The acidic hydrolysis reaction was carried out for further reactions of the CN functional group on the indolizine. As a result of this reaction, the conversion of the CN group to the amide functionality was revealed (Scheme 5).
Conversion of the CN Group to Amide Functionality
Conclusions
Unlike the cyclization in the literature, a new approach for the benzanulation reaction of the N-propargyl pyrrole molecule was reported in this study.

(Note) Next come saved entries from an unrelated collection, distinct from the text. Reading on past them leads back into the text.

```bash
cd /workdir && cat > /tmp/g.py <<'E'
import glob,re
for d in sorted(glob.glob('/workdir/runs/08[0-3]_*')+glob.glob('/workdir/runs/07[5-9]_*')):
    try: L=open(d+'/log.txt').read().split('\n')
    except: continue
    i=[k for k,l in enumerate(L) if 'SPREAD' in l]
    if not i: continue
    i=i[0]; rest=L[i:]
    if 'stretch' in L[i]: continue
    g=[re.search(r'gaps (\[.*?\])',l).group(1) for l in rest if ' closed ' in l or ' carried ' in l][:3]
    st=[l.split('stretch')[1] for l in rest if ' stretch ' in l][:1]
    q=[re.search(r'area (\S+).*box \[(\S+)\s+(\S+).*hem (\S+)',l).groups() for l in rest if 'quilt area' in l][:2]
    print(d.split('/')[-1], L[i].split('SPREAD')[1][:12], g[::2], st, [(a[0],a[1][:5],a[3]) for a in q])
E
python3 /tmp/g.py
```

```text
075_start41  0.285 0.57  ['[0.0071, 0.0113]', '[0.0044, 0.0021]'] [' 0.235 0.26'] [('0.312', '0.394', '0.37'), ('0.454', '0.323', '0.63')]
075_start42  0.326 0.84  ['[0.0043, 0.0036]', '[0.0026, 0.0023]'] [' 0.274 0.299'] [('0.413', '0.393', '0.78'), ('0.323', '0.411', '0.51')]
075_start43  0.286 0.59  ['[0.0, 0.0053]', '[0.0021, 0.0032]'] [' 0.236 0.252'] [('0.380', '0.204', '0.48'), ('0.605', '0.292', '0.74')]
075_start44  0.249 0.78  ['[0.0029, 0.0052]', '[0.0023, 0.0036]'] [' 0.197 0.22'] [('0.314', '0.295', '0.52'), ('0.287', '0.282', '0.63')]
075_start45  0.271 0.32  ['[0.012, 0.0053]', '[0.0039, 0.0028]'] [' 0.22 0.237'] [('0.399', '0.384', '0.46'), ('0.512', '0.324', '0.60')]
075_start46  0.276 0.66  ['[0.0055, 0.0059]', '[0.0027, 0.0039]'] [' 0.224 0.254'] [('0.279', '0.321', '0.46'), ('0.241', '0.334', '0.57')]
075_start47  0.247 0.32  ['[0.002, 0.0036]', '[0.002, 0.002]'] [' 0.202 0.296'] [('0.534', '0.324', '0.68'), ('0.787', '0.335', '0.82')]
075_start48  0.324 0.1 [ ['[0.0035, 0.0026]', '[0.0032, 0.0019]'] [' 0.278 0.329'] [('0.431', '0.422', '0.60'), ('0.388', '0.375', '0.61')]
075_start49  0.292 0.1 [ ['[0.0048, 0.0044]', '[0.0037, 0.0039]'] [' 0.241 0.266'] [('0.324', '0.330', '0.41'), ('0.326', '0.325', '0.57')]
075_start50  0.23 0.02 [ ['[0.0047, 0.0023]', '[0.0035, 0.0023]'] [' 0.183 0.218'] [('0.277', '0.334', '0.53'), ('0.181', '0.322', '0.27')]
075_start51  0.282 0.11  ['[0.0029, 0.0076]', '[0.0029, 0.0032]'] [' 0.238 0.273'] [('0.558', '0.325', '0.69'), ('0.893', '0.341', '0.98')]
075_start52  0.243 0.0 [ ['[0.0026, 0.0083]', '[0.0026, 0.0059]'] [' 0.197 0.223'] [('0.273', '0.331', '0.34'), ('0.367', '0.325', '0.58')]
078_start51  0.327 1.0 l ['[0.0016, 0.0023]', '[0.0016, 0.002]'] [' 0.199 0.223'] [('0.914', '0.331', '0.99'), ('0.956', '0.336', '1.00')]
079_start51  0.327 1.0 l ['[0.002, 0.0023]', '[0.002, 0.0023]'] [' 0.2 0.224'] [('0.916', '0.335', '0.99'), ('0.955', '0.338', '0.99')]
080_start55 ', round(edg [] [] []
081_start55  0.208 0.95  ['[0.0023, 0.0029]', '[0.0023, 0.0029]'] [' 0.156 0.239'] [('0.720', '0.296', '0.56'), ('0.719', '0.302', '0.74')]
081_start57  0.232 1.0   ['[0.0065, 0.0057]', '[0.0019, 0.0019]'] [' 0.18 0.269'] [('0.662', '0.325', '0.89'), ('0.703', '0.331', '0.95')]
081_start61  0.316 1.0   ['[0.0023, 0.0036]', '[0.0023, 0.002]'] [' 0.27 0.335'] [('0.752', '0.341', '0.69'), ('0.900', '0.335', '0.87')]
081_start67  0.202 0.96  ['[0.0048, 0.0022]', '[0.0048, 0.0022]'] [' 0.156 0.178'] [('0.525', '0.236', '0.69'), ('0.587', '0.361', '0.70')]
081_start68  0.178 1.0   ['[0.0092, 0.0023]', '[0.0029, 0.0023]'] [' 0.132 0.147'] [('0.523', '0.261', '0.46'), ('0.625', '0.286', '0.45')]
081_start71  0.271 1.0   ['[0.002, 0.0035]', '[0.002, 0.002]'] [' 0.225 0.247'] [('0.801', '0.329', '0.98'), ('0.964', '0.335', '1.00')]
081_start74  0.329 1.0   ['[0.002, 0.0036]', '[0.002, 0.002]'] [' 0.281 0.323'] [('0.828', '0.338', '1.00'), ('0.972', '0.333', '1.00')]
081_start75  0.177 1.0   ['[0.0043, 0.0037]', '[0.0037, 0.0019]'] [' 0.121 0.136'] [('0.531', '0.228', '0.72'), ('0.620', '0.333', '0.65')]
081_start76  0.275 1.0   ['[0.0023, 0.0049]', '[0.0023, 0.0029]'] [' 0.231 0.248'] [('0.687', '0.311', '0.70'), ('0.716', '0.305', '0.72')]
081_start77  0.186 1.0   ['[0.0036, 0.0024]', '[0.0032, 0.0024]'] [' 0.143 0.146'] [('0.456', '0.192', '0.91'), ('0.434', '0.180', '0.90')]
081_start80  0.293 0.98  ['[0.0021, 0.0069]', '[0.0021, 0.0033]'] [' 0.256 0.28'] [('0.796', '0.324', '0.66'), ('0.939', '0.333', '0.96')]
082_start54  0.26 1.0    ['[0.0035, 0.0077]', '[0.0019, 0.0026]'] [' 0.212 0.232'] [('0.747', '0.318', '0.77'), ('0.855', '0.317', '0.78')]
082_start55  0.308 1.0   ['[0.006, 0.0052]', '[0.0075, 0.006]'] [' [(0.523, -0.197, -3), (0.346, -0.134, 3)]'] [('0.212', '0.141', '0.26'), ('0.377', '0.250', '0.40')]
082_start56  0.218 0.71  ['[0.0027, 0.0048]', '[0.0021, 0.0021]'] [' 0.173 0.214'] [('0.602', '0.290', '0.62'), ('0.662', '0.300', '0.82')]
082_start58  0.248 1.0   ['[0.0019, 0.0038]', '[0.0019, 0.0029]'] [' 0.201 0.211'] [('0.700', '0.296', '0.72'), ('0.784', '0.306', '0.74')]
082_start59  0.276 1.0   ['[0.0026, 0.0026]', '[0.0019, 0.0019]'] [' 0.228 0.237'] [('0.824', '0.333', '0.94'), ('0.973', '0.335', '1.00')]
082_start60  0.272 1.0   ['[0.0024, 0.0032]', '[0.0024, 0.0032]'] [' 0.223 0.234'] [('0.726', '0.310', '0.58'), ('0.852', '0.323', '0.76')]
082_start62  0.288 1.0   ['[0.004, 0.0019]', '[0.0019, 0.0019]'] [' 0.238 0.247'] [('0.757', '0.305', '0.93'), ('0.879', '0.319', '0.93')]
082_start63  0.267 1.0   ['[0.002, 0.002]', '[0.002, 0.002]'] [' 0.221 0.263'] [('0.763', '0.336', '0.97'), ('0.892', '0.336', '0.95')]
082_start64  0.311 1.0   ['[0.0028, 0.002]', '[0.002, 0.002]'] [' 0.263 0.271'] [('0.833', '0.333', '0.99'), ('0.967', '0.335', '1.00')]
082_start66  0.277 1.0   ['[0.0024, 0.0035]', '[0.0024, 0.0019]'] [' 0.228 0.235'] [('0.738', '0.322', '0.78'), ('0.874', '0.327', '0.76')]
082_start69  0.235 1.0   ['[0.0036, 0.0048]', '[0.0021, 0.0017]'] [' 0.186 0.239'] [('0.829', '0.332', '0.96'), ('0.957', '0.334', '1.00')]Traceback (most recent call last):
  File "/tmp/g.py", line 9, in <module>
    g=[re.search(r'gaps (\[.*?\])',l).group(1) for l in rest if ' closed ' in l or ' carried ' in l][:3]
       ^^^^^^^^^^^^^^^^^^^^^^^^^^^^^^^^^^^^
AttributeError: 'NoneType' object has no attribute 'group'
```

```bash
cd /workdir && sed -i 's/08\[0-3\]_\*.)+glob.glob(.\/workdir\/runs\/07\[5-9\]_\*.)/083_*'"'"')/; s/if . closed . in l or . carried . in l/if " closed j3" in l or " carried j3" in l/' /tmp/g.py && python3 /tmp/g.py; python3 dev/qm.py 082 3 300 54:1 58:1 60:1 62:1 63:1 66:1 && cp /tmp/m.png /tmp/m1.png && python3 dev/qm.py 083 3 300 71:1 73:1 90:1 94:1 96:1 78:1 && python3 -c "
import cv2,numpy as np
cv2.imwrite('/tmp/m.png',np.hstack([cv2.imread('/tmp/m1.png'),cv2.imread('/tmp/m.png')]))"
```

Contrary to the results we have seen in our previous studies, the benzanulation reaction, resulting in the attack of the nucleophile group (CN group) on the terminal atom of the alkyne moiety, represents the first example in the literature. In this way, 20 different indolizine derivatives with the CN group were synthesized. Thanks to the by-products isolated during optimization experiments and two different control experiments, an assumed mechanism has been proposed. In the cyclic products obtained, the conversion of the CN functionality to a different group was tested, and the conversion to the amide group was completed with high efficiency. We continue our research on a more detailed mechanistic study of the obtained reaction and make it a more general method by applying it to different starting compounds.